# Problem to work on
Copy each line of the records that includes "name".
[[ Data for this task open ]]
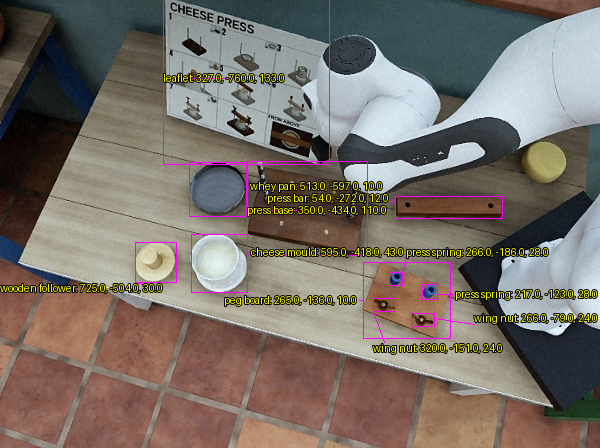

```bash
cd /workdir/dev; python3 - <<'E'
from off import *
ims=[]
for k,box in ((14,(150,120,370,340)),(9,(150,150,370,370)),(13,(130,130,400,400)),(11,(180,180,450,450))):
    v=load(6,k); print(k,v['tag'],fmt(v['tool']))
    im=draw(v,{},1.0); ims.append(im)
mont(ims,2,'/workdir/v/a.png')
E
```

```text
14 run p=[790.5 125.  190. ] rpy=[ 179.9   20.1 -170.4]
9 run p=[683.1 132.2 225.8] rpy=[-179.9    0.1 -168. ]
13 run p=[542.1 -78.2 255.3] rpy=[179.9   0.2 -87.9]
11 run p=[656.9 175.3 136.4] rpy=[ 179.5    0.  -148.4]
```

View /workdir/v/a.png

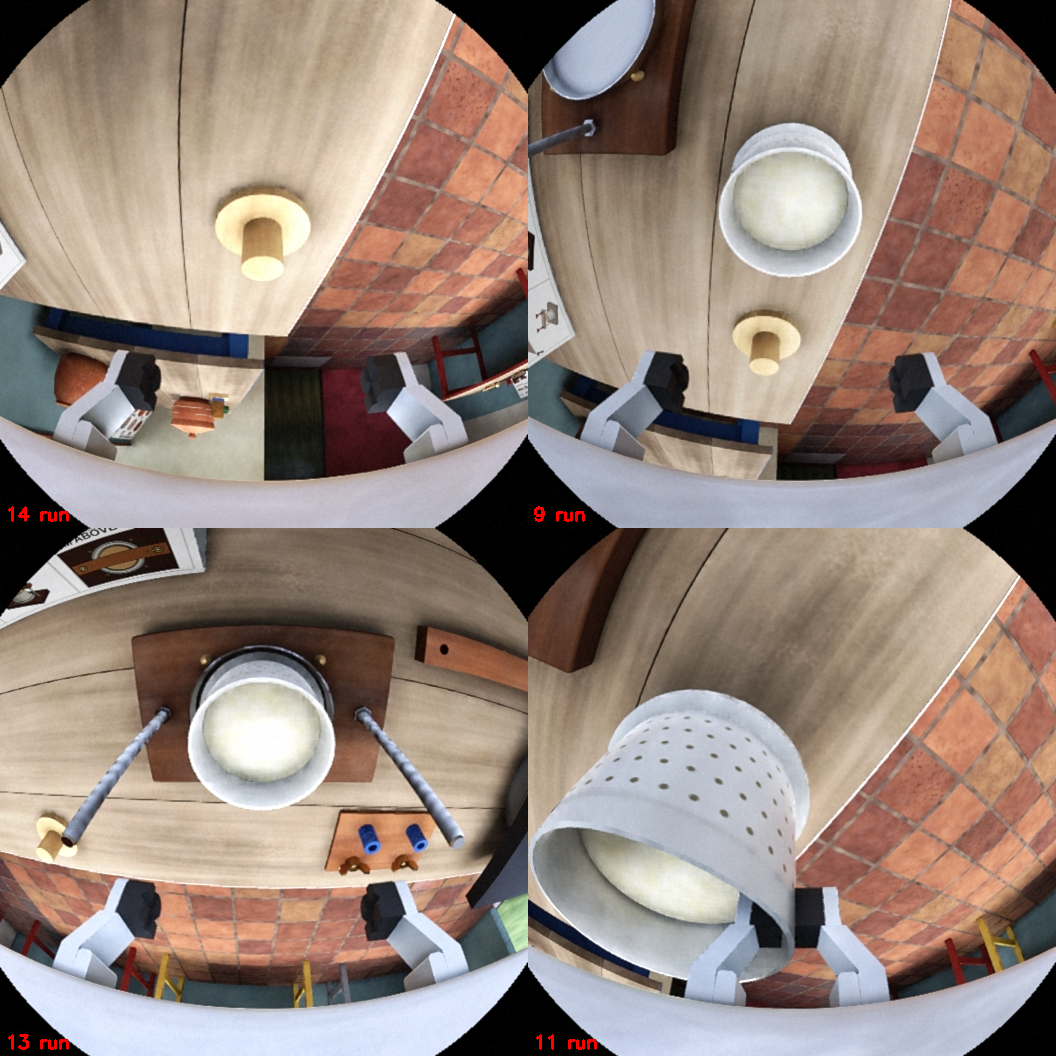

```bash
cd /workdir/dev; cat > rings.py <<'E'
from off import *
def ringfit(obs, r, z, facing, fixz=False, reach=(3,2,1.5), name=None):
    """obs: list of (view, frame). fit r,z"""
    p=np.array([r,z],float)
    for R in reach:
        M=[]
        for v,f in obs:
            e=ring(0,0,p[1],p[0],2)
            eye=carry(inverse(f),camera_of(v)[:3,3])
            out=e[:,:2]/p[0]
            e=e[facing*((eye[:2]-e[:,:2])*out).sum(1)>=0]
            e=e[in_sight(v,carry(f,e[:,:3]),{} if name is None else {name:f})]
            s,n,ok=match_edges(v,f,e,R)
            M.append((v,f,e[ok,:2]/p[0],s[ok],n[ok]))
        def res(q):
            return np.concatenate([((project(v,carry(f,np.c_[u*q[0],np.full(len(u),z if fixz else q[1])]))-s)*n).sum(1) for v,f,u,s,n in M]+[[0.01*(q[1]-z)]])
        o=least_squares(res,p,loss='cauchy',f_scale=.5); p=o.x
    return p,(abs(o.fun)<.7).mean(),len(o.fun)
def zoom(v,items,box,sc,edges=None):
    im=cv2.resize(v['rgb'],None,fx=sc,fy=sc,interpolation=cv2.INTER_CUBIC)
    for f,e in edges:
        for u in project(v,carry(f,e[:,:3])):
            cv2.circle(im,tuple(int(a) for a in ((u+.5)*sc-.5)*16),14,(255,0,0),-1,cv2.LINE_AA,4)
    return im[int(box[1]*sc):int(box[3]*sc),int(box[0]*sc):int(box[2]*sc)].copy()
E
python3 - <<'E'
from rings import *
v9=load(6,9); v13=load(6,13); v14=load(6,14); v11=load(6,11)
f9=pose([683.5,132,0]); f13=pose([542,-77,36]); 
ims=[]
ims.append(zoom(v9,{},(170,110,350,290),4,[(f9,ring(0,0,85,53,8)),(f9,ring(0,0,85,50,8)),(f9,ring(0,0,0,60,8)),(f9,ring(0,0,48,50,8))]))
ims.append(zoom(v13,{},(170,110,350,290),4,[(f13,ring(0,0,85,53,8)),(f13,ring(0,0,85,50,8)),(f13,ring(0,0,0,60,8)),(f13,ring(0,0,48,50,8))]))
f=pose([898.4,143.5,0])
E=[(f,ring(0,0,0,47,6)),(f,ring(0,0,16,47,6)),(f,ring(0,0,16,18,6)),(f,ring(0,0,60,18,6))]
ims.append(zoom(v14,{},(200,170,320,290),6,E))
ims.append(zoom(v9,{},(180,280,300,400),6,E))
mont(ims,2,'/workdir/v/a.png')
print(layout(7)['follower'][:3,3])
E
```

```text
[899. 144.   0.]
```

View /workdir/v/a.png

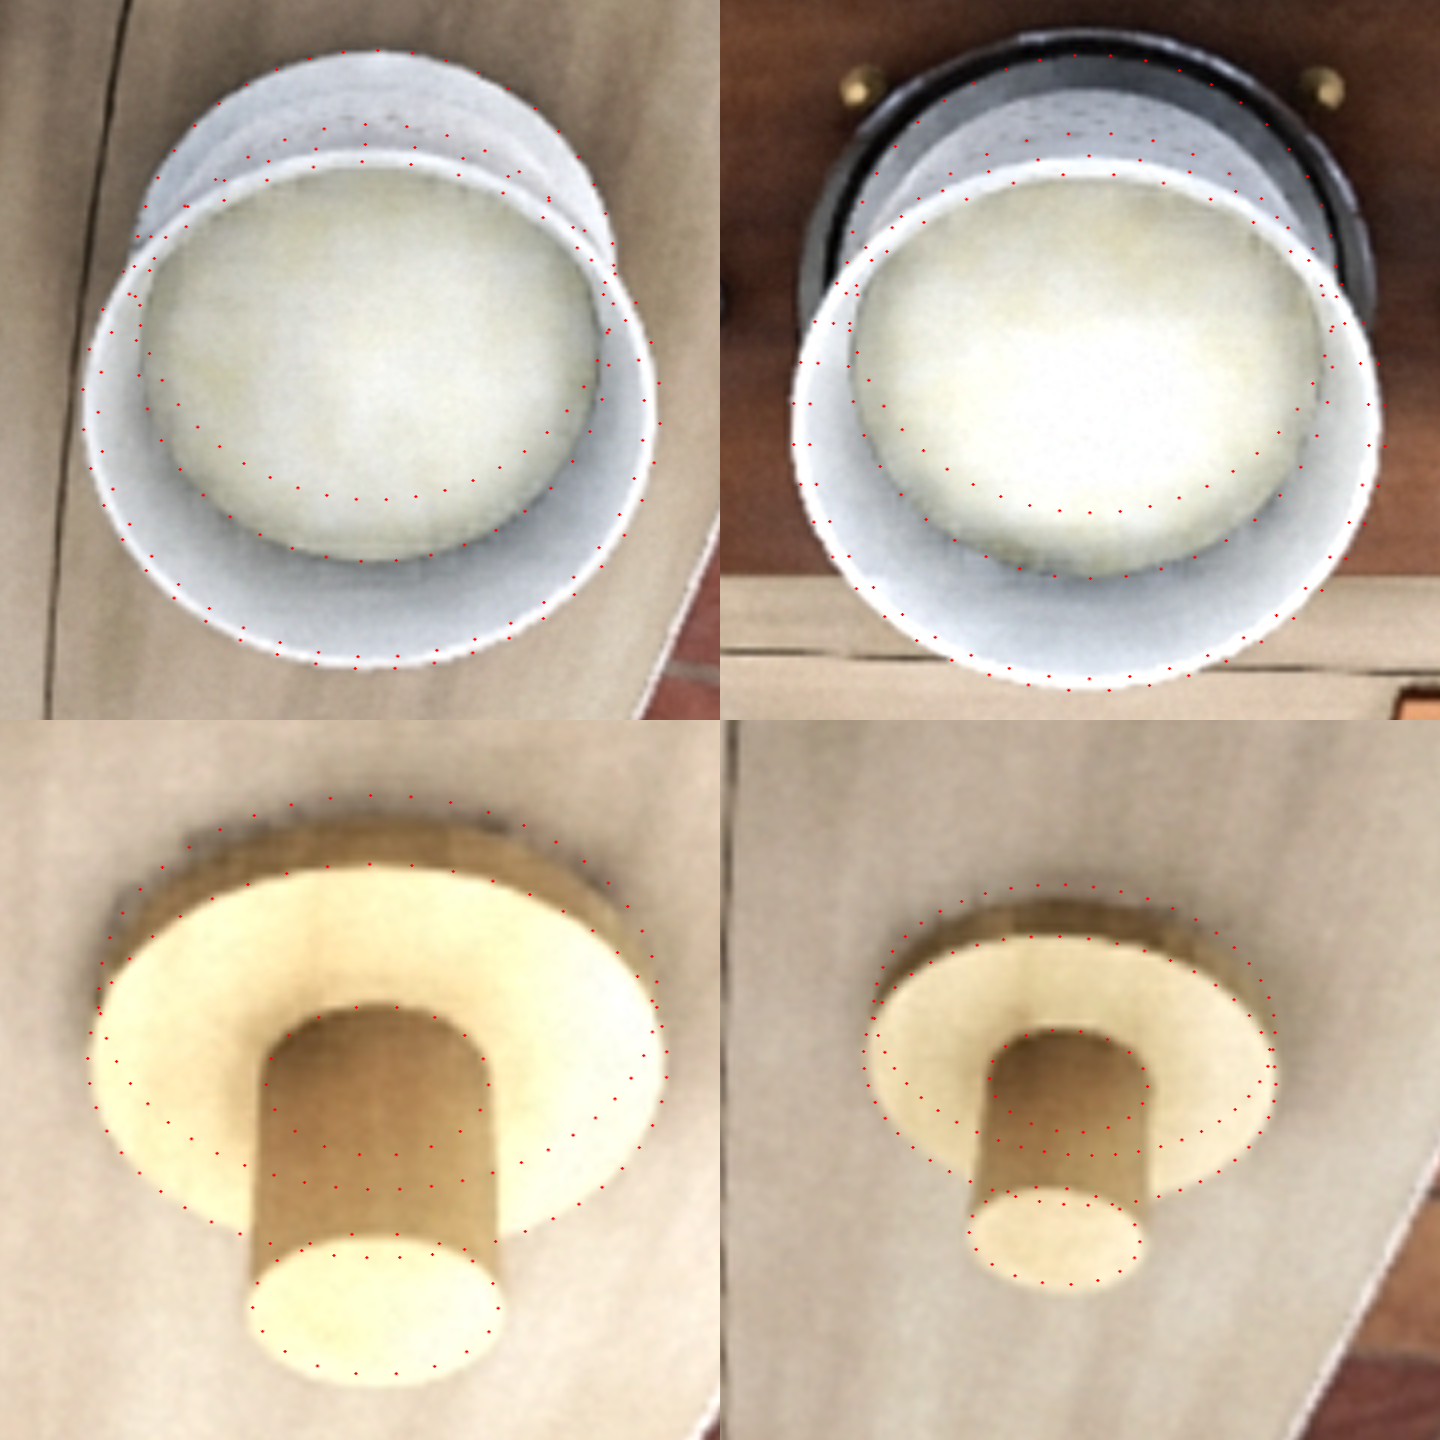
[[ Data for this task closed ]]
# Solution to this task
def ringfit(obs, r, z, facing, fixz=False, reach=(3,2,1.5), name=None):
            e=e[in_sight(v,carry(f,e[:,:3]),{} if name is None else {name:f})]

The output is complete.